Speaking at the symposium, pediatric hematologist Dr Saqib Husain Ansar said that the disease incidence in Pakistan is even higher when compared to neighboring countries such as India, Bangladesh etc. According to the speaker, a lot of environmental factors such as medicine, toxin exposure, pesticide and radiation exposure are the leading causes of aplastic anemia.

 

Speaking about the condition, Dr Saqib said, “If one person is diagnosed with aplastic anemia in six months at a healthcare facility in any Western country, we see over 125 to 150 such patients in the same period at our health facilities. In addition to genetic causes, there are some environmental factors behind this disease, which need to be probed as its treatment is bone marrow transplant, which is very expensive and not everybody can afford it.”

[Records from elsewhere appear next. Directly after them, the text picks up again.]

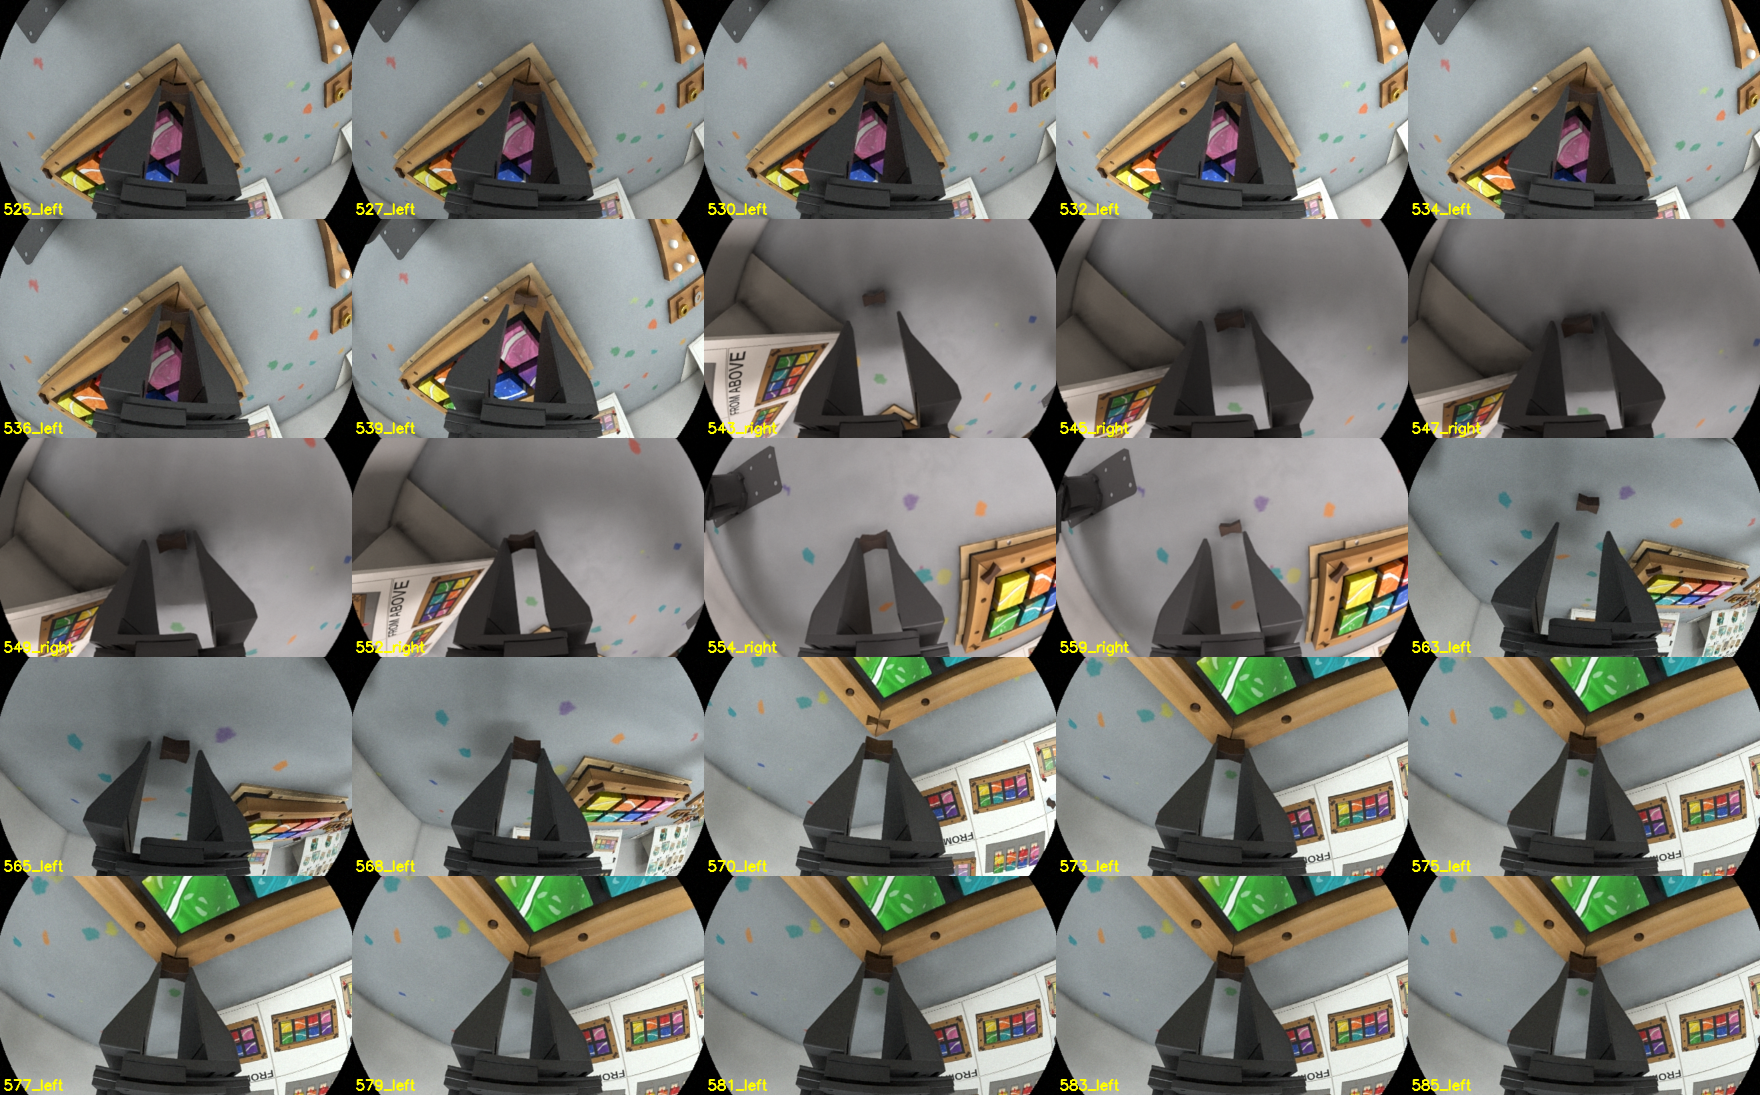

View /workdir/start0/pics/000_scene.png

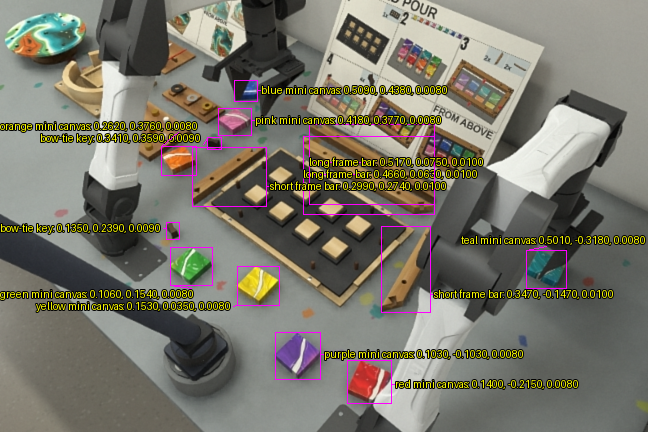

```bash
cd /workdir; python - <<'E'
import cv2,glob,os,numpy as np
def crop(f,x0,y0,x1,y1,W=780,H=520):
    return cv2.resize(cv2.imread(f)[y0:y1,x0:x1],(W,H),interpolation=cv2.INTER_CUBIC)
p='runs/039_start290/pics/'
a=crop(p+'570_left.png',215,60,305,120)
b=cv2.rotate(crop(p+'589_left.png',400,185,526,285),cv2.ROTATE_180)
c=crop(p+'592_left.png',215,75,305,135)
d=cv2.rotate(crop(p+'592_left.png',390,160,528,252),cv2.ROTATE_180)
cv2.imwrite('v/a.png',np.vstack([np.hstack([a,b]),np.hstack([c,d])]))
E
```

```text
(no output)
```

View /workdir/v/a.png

Addressing the situation, Umaima Muzammil an eminent pharmacist said, “We are also manufacturing several herbal medicines for which we have no safety data. Some of the allopathic drugs are known for causing Aplastic anemia while herbal, Unani and Hakeemi medicines also contain compounds which could suppress bone marrow and cause such blood disorders.”

Many factors affect the onset of disease. It can be diet or any other environmental factors that can be still identified. There is extensive research required in this regard.

“As far as thalassaemia is concerned, we know that if two thalassaemia minor people marry each other, there is a 25 per cent chance that they child would be thalassaemia major,” said Prof Dr Farrukh Ali Khan, Health of Clinical Hematology and Bone Marrow Transplantation at Dow University of Health Science (DUHS).